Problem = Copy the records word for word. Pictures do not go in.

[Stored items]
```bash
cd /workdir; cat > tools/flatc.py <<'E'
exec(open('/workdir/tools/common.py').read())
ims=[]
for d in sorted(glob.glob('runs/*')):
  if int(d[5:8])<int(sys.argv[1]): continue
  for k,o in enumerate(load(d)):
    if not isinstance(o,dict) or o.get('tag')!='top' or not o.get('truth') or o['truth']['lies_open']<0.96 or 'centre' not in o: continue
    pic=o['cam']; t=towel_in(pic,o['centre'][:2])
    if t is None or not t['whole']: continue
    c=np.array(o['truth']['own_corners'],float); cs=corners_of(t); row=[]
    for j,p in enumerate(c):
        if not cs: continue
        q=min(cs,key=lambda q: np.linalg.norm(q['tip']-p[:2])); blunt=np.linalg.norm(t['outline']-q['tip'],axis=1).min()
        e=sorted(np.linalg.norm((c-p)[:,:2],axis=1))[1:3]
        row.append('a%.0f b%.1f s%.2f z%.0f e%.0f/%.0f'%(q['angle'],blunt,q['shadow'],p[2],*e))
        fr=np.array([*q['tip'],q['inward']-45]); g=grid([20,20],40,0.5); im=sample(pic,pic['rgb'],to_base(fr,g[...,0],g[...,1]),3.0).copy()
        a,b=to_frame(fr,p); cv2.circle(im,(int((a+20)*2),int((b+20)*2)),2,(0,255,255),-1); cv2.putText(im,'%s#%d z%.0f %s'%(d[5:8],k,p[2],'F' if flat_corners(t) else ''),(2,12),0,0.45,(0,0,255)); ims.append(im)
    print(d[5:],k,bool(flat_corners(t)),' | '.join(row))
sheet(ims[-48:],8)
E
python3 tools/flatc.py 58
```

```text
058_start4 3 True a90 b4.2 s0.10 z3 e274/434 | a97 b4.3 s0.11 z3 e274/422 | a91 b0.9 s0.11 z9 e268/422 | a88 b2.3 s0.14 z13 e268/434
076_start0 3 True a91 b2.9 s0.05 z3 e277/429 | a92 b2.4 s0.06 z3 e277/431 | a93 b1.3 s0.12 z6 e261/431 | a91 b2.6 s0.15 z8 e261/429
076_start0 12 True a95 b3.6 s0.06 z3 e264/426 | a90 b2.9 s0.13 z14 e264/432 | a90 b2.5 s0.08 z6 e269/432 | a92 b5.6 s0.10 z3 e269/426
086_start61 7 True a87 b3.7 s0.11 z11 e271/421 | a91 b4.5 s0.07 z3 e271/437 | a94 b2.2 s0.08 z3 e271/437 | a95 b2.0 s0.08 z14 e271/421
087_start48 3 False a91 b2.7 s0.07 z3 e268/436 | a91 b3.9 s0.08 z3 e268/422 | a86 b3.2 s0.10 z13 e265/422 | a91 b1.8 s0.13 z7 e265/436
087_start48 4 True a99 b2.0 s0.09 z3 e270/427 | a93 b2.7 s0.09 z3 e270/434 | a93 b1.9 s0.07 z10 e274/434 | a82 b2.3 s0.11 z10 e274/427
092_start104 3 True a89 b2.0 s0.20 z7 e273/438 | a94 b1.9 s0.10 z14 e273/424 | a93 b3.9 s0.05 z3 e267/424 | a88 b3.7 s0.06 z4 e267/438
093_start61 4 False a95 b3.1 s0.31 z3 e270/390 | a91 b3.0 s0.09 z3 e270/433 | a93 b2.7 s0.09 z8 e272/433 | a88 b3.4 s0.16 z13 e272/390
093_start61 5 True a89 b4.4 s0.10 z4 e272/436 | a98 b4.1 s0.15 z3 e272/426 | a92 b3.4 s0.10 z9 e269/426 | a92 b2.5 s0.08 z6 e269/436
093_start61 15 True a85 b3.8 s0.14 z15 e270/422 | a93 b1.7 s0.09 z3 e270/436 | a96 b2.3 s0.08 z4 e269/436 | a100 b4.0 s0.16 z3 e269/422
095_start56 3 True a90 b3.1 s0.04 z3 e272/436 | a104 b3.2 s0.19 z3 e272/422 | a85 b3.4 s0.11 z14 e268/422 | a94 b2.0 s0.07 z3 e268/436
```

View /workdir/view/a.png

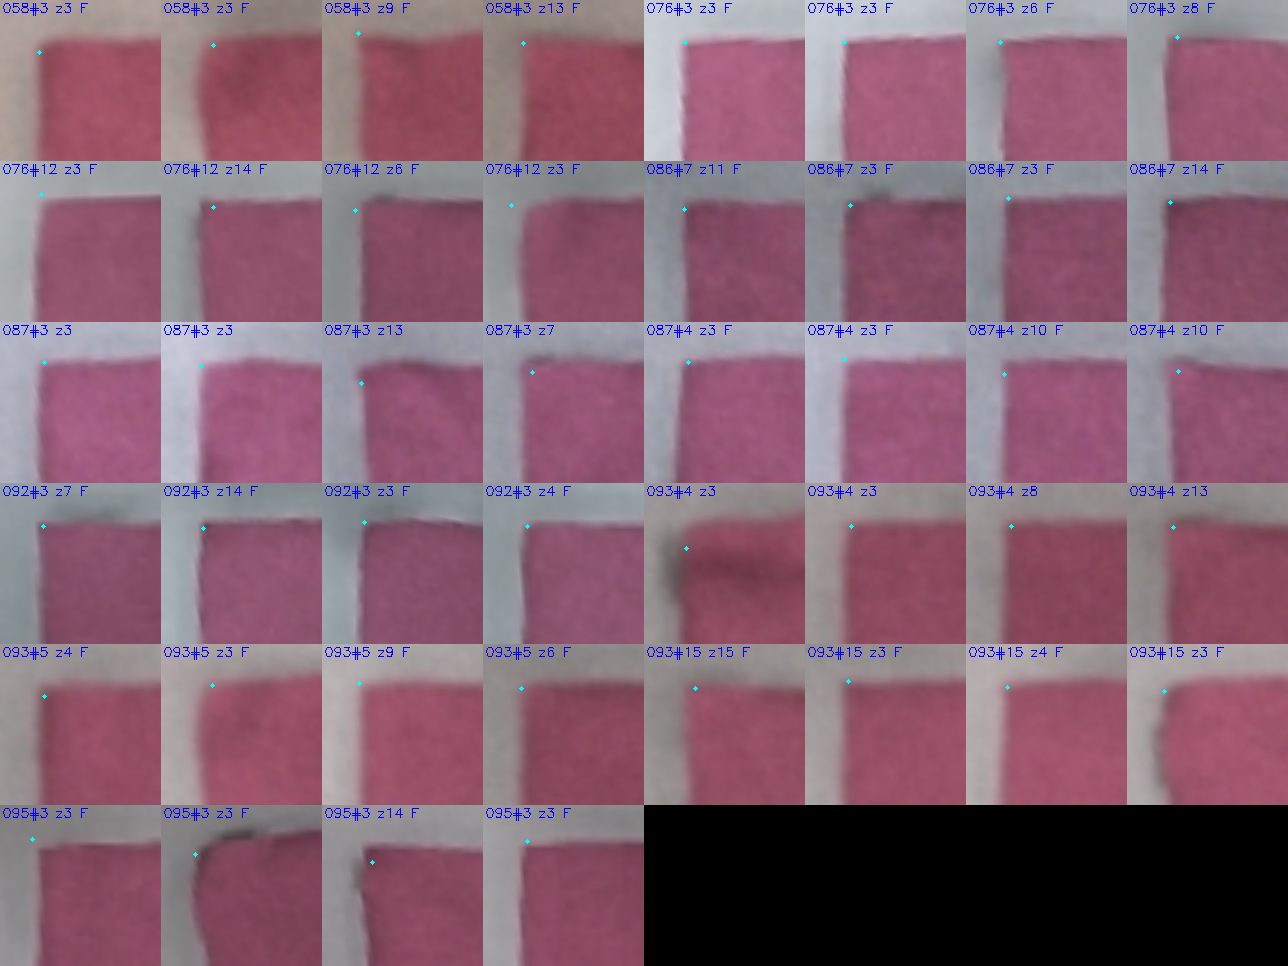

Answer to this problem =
```bash
cd /workdir; cat > tools/flatc.py <<'E'
exec(open('/workdir/tools/common.py').read())
ims=[]
for d in sorted(glob.glob('runs/*')):
  if int(d[5:8])<int(sys.argv[1]): continue
  for k,o in enumerate(load(d)):
    if not isinstance(o,dict) or o.get('tag')!='top' or not o.get('truth') or o['truth']['lies_open']<0.96 or 'centre' not in o: continue
    pic=o['cam']; t=towel_in(pic,o['centre'][:2])
    if t is None or not t['whole']: continue
    c=np.array(o['truth']['own_corners'],float); cs=corners_of(t); row=[]
    for j,p in enumerate(c):
        if not cs: continue
        q=min(cs,key=lambda q: np.linalg.norm(q['tip']-p[:2])); blunt=np.linalg.norm(t['outline']-q['tip'],axis=1).min()
        e=sorted(np.linalg.norm((c-p)[:,:2],axis=1))[1:3]
        row.append('a%.0f b%.1f s%.2f z%.0f e%.0f/%.0f'%(q['angle'],blunt,q['shadow'],p[2],*e))
        fr=np.array([*q['tip'],q['inward']-45]); g=grid([20,20],40,0.5); im=sample(pic,pic['rgb'],to_base(fr,g[...,0],g[...,1]),3.0).copy()
        a,b=to_frame(fr,p); cv2.circle(im,(int((a+20)*2),int((b+20)*2)),2,(0,255,255),-1); cv2.putText(im,'%s#%d z%.0f %s'%(d[5:8],k,p[2],'F' if flat_corners(t) else ''),(2,12),0,0.45,(0,0,255)); ims.append(im)
    print(d[5:],k,bool(flat_corners(t)),' | '.join(row))
sheet(ims[-48:],8)
E
python3 tools/flatc.py 58
```

```text
058_start4 3 True a90 b4.2 s0.10 z3 e274/434 | a97 b4.3 s0.11 z3 e274/422 | a91 b0.9 s0.11 z9 e268/422 | a88 b2.3 s0.14 z13 e268/434
076_start0 3 True a91 b2.9 s0.05 z3 e277/429 | a92 b2.4 s0.06 z3 e277/431 | a93 b1.3 s0.12 z6 e261/431 | a91 b2.6 s0.15 z8 e261/429
076_start0 12 True a95 b3.6 s0.06 z3 e264/426 | a90 b2.9 s0.13 z14 e264/432 | a90 b2.5 s0.08 z6 e269/432 | a92 b5.6 s0.10 z3 e269/426
086_start61 7 True a87 b3.7 s0.11 z11 e271/421 | a91 b4.5 s0.07 z3 e271/437 | a94 b2.2 s0.08 z3 e271/437 | a95 b2.0 s0.08 z14 e271/421
087_start48 3 False a91 b2.7 s0.07 z3 e268/436 | a91 b3.9 s0.08 z3 e268/422 | a86 b3.2 s0.10 z13 e265/422 | a91 b1.8 s0.13 z7 e265/436
087_start48 4 True a99 b2.0 s0.09 z3 e270/427 | a93 b2.7 s0.09 z3 e270/434 | a93 b1.9 s0.07 z10 e274/434 | a82 b2.3 s0.11 z10 e274/427
092_start104 3 True a89 b2.0 s0.20 z7 e273/438 | a94 b1.9 s0.10 z14 e273/424 | a93 b3.9 s0.05 z3 e267/424 | a88 b3.7 s0.06 z4 e267/438
093_start61 4 False a95 b3.1 s0.31 z3 e270/390 | a91 b3.0 s0.09 z3 e270/433 | a93 b2.7 s0.09 z8 e272/433 | a88 b3.4 s0.16 z13 e272/390
093_start61 5 True a89 b4.4 s0.10 z4 e272/436 | a98 b4.1 s0.15 z3 e272/426 | a92 b3.4 s0.10 z9 e269/426 | a92 b2.5 s0.08 z6 e269/436
093_start61 15 True a85 b3.8 s0.14 z15 e270/422 | a93 b1.7 s0.09 z3 e270/436 | a96 b2.3 s0.08 z4 e269/436 | a100 b4.0 s0.16 z3 e269/422
095_start56 3 True a90 b3.1 s0.04 z3 e272/436 | a104 b3.2 s0.19 z3 e272/422 | a85 b3.4 s0.11 z14 e268/422 | a94 b2.0 s0.07 z3 e268/436
```

View /workdir/view/a.png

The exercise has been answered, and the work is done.